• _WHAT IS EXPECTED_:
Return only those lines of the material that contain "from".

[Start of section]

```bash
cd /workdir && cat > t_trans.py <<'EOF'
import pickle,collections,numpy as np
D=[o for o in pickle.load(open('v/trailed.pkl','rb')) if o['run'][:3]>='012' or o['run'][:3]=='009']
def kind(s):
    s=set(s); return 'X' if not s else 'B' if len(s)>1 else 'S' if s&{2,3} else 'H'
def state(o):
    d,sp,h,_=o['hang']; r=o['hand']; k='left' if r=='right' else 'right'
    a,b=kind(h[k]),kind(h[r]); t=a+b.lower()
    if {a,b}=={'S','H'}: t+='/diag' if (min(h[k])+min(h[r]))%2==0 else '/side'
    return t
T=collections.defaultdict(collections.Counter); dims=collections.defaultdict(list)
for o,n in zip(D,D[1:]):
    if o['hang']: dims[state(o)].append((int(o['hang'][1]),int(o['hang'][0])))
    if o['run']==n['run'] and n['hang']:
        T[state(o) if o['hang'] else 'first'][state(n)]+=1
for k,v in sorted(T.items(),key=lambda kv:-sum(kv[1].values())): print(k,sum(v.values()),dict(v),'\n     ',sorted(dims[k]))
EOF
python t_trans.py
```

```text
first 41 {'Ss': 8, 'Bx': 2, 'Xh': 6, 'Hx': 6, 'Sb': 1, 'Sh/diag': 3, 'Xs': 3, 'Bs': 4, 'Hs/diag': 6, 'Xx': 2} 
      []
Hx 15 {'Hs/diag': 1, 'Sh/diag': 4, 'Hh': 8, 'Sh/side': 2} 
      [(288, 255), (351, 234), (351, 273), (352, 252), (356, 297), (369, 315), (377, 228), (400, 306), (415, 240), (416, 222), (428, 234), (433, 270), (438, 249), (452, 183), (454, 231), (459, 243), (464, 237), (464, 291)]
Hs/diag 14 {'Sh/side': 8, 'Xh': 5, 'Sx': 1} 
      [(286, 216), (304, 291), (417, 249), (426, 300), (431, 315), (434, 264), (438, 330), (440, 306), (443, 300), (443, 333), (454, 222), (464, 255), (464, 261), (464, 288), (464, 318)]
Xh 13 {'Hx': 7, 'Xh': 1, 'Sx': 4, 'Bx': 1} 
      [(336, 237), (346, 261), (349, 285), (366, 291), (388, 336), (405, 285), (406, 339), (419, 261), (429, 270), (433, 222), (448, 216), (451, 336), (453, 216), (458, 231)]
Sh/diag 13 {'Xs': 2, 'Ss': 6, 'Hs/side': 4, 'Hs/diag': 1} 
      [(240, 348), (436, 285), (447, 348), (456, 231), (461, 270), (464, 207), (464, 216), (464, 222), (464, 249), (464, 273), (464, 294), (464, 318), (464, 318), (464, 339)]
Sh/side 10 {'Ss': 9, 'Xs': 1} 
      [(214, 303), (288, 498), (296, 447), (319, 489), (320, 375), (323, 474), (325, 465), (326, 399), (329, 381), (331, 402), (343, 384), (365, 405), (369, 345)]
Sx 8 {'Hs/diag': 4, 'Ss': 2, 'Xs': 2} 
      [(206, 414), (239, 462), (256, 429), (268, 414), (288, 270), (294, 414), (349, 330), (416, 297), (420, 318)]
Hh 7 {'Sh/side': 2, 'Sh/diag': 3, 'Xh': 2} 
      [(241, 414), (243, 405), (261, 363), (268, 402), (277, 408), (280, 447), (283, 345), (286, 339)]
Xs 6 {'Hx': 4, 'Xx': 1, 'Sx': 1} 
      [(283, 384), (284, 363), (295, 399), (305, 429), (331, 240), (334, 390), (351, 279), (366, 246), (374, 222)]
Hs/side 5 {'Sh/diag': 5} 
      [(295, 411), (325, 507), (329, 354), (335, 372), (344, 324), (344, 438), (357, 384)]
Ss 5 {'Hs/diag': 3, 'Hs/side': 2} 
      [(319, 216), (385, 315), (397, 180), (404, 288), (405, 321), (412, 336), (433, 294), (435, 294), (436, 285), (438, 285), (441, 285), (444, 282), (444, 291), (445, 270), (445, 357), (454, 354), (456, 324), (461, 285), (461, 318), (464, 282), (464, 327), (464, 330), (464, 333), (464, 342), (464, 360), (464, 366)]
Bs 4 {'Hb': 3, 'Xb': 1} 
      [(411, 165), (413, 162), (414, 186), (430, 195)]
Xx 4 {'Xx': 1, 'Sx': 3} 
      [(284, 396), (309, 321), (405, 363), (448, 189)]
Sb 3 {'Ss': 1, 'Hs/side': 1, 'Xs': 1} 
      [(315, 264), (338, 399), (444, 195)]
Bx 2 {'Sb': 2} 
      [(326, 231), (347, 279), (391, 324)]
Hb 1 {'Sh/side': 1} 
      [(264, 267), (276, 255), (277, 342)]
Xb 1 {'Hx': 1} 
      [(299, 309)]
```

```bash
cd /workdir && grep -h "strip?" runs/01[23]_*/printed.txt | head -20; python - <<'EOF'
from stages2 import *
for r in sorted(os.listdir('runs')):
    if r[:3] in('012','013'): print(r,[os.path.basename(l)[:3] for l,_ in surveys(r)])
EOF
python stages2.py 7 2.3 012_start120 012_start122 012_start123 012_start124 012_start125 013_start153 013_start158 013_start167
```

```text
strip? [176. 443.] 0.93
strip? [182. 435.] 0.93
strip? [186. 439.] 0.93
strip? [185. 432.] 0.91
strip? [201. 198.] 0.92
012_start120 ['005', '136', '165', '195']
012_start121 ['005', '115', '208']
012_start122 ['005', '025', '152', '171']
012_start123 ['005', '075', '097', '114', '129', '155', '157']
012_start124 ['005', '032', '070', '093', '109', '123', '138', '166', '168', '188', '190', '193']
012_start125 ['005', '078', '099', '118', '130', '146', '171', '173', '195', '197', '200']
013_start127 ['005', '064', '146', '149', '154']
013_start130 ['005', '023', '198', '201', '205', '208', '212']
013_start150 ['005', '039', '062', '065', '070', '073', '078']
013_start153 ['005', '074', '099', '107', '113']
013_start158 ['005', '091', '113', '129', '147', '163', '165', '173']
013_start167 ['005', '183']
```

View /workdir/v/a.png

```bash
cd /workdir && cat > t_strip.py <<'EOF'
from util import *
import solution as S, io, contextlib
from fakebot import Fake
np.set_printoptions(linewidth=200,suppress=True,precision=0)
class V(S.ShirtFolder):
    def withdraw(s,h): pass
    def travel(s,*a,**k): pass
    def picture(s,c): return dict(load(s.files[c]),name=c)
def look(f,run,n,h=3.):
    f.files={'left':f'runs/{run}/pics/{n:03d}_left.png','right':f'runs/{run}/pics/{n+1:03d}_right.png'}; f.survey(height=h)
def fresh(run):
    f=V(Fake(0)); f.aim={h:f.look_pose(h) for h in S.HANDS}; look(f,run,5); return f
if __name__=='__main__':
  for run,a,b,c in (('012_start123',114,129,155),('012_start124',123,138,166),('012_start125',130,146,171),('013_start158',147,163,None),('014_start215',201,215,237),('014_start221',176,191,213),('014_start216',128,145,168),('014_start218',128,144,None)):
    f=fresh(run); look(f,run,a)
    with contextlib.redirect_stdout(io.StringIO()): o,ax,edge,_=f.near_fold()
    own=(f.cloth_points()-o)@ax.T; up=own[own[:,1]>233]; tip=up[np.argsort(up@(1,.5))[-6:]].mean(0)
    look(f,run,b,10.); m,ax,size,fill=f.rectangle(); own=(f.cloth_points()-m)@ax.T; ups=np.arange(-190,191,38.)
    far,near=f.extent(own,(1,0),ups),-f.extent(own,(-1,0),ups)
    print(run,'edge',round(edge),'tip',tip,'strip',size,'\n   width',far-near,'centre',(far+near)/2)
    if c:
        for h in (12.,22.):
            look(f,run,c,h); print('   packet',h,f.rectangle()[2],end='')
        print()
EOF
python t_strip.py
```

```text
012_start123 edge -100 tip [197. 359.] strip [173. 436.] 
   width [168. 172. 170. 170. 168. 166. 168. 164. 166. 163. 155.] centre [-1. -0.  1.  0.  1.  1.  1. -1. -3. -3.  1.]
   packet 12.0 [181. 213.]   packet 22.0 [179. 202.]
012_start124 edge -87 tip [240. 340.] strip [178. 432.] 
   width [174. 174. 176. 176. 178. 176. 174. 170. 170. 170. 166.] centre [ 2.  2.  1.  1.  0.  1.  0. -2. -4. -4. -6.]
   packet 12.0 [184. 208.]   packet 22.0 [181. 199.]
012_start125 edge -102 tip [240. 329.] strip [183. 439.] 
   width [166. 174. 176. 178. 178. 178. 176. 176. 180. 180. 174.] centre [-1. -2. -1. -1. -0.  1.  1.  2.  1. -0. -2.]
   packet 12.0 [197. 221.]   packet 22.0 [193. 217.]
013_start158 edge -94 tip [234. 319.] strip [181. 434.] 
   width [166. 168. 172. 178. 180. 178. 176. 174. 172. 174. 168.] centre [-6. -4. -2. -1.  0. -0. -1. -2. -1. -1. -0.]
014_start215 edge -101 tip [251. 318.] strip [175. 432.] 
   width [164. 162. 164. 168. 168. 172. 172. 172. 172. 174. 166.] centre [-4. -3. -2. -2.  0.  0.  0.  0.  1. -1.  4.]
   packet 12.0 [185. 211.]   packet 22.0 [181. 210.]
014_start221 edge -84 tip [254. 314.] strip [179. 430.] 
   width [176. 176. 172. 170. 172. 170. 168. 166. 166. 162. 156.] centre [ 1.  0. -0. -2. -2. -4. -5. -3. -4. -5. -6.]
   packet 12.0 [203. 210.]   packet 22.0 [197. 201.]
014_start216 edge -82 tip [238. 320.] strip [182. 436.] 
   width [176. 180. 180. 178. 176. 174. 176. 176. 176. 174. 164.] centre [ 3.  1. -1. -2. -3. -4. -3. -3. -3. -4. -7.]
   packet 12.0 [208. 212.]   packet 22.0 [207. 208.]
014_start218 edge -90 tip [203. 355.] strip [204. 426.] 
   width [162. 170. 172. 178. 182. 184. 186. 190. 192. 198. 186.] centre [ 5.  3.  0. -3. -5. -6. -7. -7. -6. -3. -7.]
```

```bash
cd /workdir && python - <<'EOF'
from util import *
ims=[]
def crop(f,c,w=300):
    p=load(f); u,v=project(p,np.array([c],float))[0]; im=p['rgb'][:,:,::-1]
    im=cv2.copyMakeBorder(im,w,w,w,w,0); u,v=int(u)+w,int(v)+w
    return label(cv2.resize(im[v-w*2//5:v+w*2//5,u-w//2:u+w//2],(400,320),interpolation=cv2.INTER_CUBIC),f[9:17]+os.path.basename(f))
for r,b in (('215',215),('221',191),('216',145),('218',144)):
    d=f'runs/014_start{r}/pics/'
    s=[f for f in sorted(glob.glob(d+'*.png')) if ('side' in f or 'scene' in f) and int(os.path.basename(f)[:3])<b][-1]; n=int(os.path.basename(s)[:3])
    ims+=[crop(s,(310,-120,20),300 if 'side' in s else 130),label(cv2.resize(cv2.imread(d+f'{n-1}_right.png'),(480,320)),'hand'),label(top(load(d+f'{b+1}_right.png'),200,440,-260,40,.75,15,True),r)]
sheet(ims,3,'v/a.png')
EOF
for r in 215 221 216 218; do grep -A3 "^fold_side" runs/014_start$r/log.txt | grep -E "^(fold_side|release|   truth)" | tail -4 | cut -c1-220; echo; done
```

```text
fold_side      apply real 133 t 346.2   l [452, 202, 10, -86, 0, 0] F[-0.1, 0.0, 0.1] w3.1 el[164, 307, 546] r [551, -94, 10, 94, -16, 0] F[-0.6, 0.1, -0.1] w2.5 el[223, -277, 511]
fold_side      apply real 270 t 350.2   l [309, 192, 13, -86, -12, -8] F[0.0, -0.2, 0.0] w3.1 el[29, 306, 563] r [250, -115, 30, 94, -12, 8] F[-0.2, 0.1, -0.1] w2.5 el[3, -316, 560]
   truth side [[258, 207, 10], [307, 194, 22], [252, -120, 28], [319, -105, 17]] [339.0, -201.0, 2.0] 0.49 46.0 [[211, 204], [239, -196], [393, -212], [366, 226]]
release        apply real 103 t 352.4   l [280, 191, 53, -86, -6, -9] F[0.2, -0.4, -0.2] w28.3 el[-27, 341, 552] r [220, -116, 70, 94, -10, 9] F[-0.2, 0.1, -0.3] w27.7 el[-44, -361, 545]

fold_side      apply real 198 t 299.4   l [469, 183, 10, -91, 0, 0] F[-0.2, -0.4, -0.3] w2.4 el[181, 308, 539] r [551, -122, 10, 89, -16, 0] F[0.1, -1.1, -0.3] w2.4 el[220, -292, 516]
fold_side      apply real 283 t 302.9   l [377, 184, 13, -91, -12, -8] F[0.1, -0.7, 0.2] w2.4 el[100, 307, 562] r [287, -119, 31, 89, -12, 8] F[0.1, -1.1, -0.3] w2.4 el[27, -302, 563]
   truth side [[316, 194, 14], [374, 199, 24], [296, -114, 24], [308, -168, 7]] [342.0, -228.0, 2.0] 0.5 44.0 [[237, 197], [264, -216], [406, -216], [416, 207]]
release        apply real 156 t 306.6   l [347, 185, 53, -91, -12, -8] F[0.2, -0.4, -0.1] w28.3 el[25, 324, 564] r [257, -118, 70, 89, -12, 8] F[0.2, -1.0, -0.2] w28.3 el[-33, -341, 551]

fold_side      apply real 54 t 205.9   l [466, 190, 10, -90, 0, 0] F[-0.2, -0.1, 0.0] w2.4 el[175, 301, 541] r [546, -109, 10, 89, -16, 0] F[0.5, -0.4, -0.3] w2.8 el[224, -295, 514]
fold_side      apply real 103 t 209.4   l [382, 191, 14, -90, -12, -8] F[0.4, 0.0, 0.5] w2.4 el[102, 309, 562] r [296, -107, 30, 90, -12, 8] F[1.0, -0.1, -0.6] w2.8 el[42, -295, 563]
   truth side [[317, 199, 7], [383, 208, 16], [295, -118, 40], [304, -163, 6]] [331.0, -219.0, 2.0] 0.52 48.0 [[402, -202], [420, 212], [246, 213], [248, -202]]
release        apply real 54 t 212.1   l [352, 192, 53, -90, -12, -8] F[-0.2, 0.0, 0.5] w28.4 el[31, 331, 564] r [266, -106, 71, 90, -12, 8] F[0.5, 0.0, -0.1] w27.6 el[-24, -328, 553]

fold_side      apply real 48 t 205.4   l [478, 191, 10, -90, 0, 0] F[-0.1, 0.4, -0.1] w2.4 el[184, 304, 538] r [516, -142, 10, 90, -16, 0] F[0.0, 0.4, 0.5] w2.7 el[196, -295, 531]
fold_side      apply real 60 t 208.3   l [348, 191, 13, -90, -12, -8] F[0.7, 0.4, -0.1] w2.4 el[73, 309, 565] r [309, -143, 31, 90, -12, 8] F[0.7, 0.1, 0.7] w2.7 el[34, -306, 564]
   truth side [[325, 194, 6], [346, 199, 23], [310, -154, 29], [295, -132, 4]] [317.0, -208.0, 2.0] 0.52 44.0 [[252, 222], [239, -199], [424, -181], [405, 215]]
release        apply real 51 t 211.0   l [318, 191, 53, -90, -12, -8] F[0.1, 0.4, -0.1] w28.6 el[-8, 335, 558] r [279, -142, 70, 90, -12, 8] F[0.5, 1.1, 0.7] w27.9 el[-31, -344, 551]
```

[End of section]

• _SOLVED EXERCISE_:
from stages2 import *
from util import *
from fakebot import Fake
from util import *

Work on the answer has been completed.